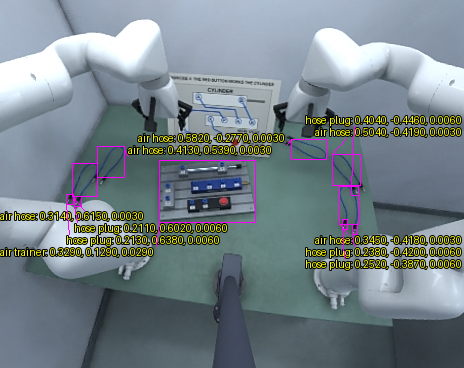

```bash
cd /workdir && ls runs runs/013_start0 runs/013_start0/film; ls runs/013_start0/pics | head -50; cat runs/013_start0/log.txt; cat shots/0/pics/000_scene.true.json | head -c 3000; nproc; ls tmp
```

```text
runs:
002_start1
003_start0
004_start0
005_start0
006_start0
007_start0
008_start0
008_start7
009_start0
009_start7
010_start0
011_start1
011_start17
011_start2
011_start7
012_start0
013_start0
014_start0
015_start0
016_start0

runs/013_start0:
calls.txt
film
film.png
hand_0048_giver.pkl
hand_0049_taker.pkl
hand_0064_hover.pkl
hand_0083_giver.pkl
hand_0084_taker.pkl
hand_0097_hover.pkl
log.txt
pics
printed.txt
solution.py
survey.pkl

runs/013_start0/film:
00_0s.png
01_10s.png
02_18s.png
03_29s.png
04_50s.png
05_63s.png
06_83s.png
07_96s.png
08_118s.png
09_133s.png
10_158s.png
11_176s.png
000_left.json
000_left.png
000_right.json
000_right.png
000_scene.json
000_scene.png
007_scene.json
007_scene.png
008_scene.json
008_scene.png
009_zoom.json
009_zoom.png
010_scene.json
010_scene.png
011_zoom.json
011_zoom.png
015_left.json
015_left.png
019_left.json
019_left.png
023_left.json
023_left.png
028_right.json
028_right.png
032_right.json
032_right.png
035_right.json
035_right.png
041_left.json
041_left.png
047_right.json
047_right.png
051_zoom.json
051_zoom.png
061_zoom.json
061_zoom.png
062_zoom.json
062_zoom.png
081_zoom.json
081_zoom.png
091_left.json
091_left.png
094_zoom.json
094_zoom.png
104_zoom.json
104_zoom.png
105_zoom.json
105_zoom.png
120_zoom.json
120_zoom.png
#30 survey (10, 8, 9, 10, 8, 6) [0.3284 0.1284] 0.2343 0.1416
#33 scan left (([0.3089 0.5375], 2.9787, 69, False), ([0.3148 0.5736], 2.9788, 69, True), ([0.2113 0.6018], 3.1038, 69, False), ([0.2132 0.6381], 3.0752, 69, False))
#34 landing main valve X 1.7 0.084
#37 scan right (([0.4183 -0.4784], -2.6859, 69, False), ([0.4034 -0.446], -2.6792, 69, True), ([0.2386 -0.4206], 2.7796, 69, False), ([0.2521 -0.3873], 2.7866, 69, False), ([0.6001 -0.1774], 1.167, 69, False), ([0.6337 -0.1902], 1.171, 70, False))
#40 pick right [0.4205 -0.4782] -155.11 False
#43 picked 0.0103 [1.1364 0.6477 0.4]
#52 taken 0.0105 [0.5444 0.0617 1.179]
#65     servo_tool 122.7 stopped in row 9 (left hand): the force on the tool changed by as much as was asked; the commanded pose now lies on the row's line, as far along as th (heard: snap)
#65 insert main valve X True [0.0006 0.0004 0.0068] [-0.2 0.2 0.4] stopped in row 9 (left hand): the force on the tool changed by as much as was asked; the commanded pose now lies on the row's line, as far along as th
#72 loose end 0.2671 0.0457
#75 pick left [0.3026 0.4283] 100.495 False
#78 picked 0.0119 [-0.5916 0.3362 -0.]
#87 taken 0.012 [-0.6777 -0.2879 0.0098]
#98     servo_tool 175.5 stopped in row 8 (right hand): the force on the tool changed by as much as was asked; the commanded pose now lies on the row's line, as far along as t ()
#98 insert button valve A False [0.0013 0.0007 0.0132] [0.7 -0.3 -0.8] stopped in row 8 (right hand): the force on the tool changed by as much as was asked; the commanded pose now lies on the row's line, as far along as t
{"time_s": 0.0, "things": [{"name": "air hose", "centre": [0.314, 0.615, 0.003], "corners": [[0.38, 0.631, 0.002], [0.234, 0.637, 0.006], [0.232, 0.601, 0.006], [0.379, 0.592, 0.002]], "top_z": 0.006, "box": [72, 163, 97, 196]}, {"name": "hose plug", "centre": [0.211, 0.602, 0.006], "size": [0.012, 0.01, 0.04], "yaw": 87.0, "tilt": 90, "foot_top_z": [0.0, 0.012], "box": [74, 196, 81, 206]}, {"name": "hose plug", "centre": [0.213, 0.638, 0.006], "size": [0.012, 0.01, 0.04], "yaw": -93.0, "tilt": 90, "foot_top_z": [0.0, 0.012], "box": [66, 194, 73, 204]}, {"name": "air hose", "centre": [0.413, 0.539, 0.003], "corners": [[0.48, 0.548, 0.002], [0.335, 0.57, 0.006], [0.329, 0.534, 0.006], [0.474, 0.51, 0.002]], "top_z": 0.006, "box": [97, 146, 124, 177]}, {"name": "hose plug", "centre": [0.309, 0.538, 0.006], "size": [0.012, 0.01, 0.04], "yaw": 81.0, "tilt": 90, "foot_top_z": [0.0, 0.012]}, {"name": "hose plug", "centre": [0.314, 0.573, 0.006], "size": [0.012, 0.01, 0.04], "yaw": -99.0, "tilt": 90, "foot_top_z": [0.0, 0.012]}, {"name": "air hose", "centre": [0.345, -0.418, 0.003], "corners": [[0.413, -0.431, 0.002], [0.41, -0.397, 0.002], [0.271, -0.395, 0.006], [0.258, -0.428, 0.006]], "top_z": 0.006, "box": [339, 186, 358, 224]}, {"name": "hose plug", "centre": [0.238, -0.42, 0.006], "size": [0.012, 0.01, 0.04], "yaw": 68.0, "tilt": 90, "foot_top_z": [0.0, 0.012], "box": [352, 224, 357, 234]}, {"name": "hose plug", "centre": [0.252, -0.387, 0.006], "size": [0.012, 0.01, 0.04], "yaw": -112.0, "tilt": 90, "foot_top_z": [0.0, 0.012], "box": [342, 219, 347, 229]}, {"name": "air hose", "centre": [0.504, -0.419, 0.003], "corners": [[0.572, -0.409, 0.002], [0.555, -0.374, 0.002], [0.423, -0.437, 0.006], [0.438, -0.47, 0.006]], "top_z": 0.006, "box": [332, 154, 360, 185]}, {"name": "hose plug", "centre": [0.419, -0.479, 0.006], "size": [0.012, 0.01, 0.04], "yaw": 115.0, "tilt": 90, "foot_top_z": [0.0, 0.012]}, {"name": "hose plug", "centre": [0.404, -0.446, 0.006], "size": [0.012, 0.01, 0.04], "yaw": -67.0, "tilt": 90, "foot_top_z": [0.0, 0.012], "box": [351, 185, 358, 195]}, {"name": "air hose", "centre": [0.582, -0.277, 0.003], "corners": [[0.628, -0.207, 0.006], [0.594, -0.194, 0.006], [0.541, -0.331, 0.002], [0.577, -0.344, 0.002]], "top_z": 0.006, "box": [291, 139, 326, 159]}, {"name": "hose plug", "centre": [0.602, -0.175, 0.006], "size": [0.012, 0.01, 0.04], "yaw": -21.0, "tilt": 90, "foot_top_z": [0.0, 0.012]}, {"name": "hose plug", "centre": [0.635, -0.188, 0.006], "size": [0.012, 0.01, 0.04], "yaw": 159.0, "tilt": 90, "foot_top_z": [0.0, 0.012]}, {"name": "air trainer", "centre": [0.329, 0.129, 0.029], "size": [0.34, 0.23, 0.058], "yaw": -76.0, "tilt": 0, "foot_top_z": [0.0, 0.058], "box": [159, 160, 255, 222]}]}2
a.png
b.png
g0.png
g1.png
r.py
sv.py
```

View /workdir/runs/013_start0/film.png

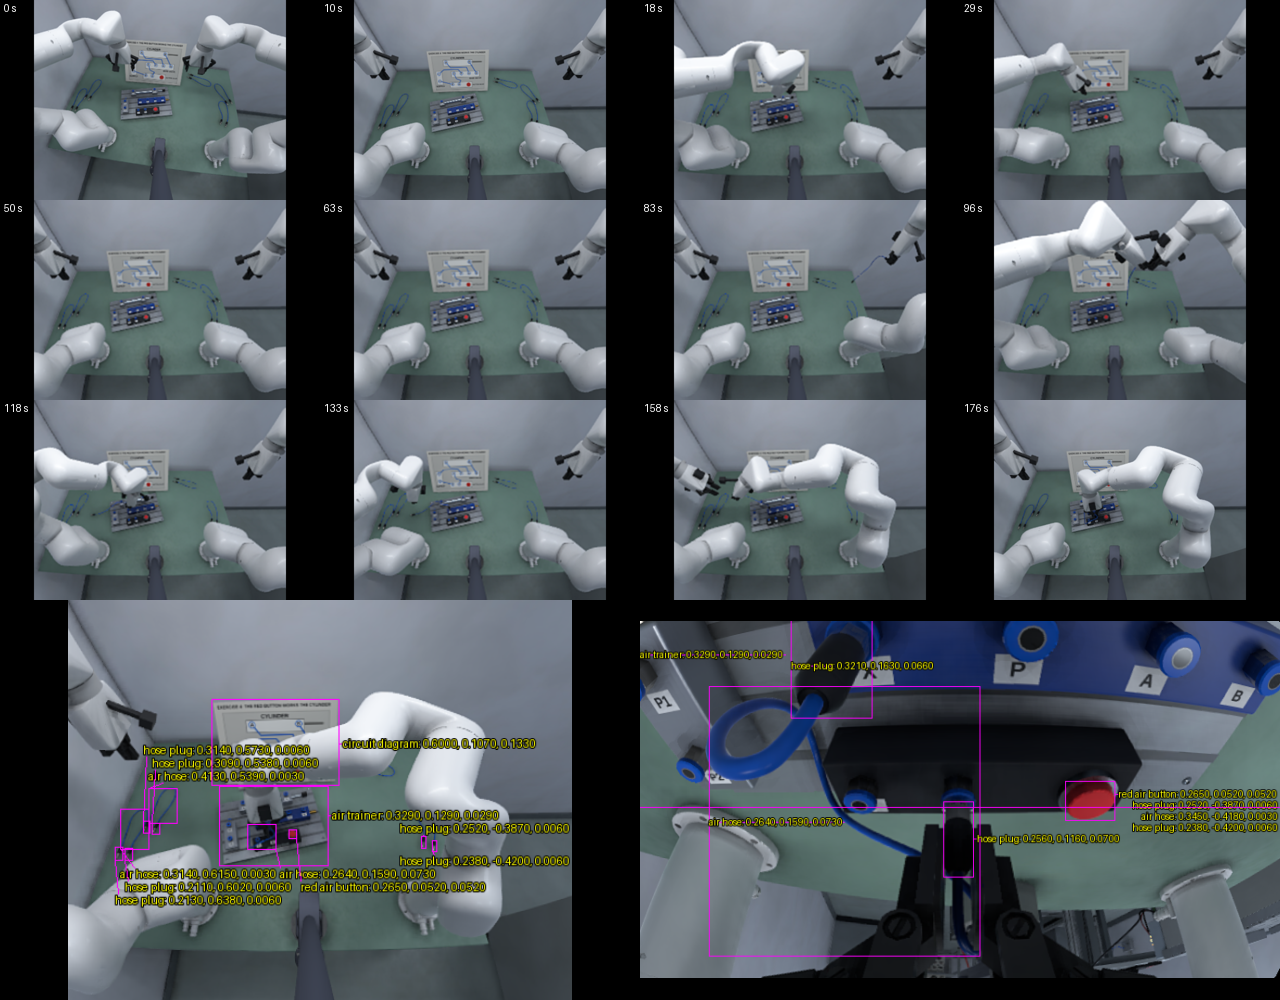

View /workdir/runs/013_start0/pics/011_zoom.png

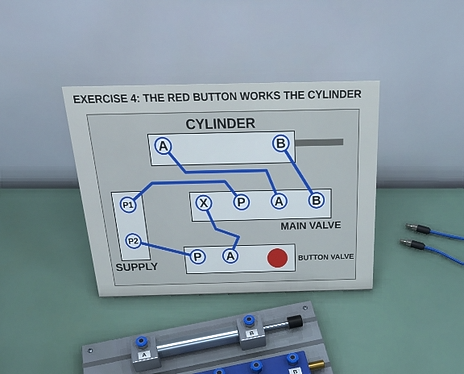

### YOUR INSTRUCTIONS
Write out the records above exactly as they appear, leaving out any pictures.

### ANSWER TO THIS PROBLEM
```bash
cd /workdir && ls runs runs/013_start0 runs/013_start0/film; ls runs/013_start0/pics | head -50; cat runs/013_start0/log.txt; cat shots/0/pics/000_scene.true.json | head -c 3000; nproc; ls tmp
```

```text
runs:
002_start1
003_start0
004_start0
005_start0
006_start0
007_start0
008_start0
008_start7
009_start0
009_start7
010_start0
011_start1
011_start17
011_start2
011_start7
012_start0
013_start0
014_start0
015_start0
016_start0

runs/013_start0:
calls.txt
film
film.png
hand_0048_giver.pkl
hand_0049_taker.pkl
hand_0064_hover.pkl
hand_0083_giver.pkl
hand_0084_taker.pkl
hand_0097_hover.pkl
log.txt
pics
printed.txt
solution.py
survey.pkl

runs/013_start0/film:
00_0s.png
01_10s.png
02_18s.png
03_29s.png
04_50s.png
05_63s.png
06_83s.png
07_96s.png
08_118s.png
09_133s.png
10_158s.png
11_176s.png
000_left.json
000_left.png
000_right.json
000_right.png
000_scene.json
000_scene.png
007_scene.json
007_scene.png
008_scene.json
008_scene.png
009_zoom.json
009_zoom.png
010_scene.json
010_scene.png
011_zoom.json
011_zoom.png
015_left.json
015_left.png
019_left.json
019_left.png
023_left.json
023_left.png
028_right.json
028_right.png
032_right.json
032_right.png
035_right.json
035_right.png
041_left.json
041_left.png
047_right.json
047_right.png
051_zoom.json
051_zoom.png
061_zoom.json
061_zoom.png
062_zoom.json
062_zoom.png
081_zoom.json
081_zoom.png
091_left.json
091_left.png
094_zoom.json
094_zoom.png
104_zoom.json
104_zoom.png
105_zoom.json
105_zoom.png
120_zoom.json
120_zoom.png
#30 survey (10, 8, 9, 10, 8, 6) [0.3284 0.1284] 0.2343 0.1416
#33 scan left (([0.3089 0.5375], 2.9787, 69, False), ([0.3148 0.5736], 2.9788, 69, True), ([0.2113 0.6018], 3.1038, 69, False), ([0.2132 0.6381], 3.0752, 69, False))
#34 landing main valve X 1.7 0.084
#37 scan right (([0.4183 -0.4784], -2.6859, 69, False), ([0.4034 -0.446], -2.6792, 69, True), ([0.2386 -0.4206], 2.7796, 69, False), ([0.2521 -0.3873], 2.7866, 69, False), ([0.6001 -0.1774], 1.167, 69, False), ([0.6337 -0.1902], 1.171, 70, False))
#40 pick right [0.4205 -0.4782] -155.11 False
#43 picked 0.0103 [1.1364 0.6477 0.4]
#52 taken 0.0105 [0.5444 0.0617 1.179]
#65     servo_tool 122.7 stopped in row 9 (left hand): the force on the tool changed by as much as was asked; the commanded pose now lies on the row's line, as far along as th (heard: snap)
#65 insert main valve X True [0.0006 0.0004 0.0068] [-0.2 0.2 0.4] stopped in row 9 (left hand): the force on the tool changed by as much as was asked; the commanded pose now lies on the row's line, as far along as th
#72 loose end 0.2671 0.0457
#75 pick left [0.3026 0.4283] 100.495 False
#78 picked 0.0119 [-0.5916 0.3362 -0.]
#87 taken 0.012 [-0.6777 -0.2879 0.0098]
#98     servo_tool 175.5 stopped in row 8 (right hand): the force on the tool changed by as much as was asked; the commanded pose now lies on the row's line, as far along as t ()
#98 insert button valve A False [0.0013 0.0007 0.0132] [0.7 -0.3 -0.8] stopped in row 8 (right hand): the force on the tool changed by as much as was asked; the commanded pose now lies on the row's line, as far along as t
{"time_s": 0.0, "things": [{"name": "air hose", "centre": [0.314, 0.615, 0.003], "corners": [[0.38, 0.631, 0.002], [0.234, 0.637, 0.006], [0.232, 0.601, 0.006], [0.379, 0.592, 0.002]], "top_z": 0.006, "box": [72, 163, 97, 196]}, {"name": "hose plug", "centre": [0.211, 0.602, 0.006], "size": [0.012, 0.01, 0.04], "yaw": 87.0, "tilt": 90, "foot_top_z": [0.0, 0.012], "box": [74, 196, 81, 206]}, {"name": "hose plug", "centre": [0.213, 0.638, 0.006], "size": [0.012, 0.01, 0.04], "yaw": -93.0, "tilt": 90, "foot_top_z": [0.0, 0.012], "box": [66, 194, 73, 204]}, {"name": "air hose", "centre": [0.413, 0.539, 0.003], "corners": [[0.48, 0.548, 0.002], [0.335, 0.57, 0.006], [0.329, 0.534, 0.006], [0.474, 0.51, 0.002]], "top_z": 0.006, "box": [97, 146, 124, 177]}, {"name": "hose plug", "centre": [0.309, 0.538, 0.006], "size": [0.012, 0.01, 0.04], "yaw": 81.0, "tilt": 90, "foot_top_z": [0.0, 0.012]}, {"name": "hose plug", "centre": [0.314, 0.573, 0.006], "size": [0.012, 0.01, 0.04], "yaw": -99.0, "tilt": 90, "foot_top_z": [0.0, 0.012]}, {"name": "air hose", "centre": [0.345, -0.418, 0.003], "corners": [[0.413, -0.431, 0.002], [0.41, -0.397, 0.002], [0.271, -0.395, 0.006], [0.258, -0.428, 0.006]], "top_z": 0.006, "box": [339, 186, 358, 224]}, {"name": "hose plug", "centre": [0.238, -0.42, 0.006], "size": [0.012, 0.01, 0.04], "yaw": 68.0, "tilt": 90, "foot_top_z": [0.0, 0.012], "box": [352, 224, 357, 234]}, {"name": "hose plug", "centre": [0.252, -0.387, 0.006], "size": [0.012, 0.01, 0.04], "yaw": -112.0, "tilt": 90, "foot_top_z": [0.0, 0.012], "box": [342, 219, 347, 229]}, {"name": "air hose", "centre": [0.504, -0.419, 0.003], "corners": [[0.572, -0.409, 0.002], [0.555, -0.374, 0.002], [0.423, -0.437, 0.006], [0.438, -0.47, 0.006]], "top_z": 0.006, "box": [332, 154, 360, 185]}, {"name": "hose plug", "centre": [0.419, -0.479, 0.006], "size": [0.012, 0.01, 0.04], "yaw": 115.0, "tilt": 90, "foot_top_z": [0.0, 0.012]}, {"name": "hose plug", "centre": [0.404, -0.446, 0.006], "size": [0.012, 0.01, 0.04], "yaw": -67.0, "tilt": 90, "foot_top_z": [0.0, 0.012], "box": [351, 185, 358, 195]}, {"name": "air hose", "centre": [0.582, -0.277, 0.003], "corners": [[0.628, -0.207, 0.006], [0.594, -0.194, 0.006], [0.541, -0.331, 0.002], [0.577, -0.344, 0.002]], "top_z": 0.006, "box": [291, 139, 326, 159]}, {"name": "hose plug", "centre": [0.602, -0.175, 0.006], "size": [0.012, 0.01, 0.04], "yaw": -21.0, "tilt": 90, "foot_top_z": [0.0, 0.012]}, {"name": "hose plug", "centre": [0.635, -0.188, 0.006], "size": [0.012, 0.01, 0.04], "yaw": 159.0, "tilt": 90, "foot_top_z": [0.0, 0.012]}, {"name": "air trainer", "centre": [0.329, 0.129, 0.029], "size": [0.34, 0.23, 0.058], "yaw": -76.0, "tilt": 0, "foot_top_z": [0.0, 0.058], "box": [159, 160, 255, 222]}]}2
a.png
b.png
g0.png
g1.png
r.py
sv.py
```

View /workdir/runs/013_start0/film.png


View /workdir/runs/013_start0/pics/011_zoom.png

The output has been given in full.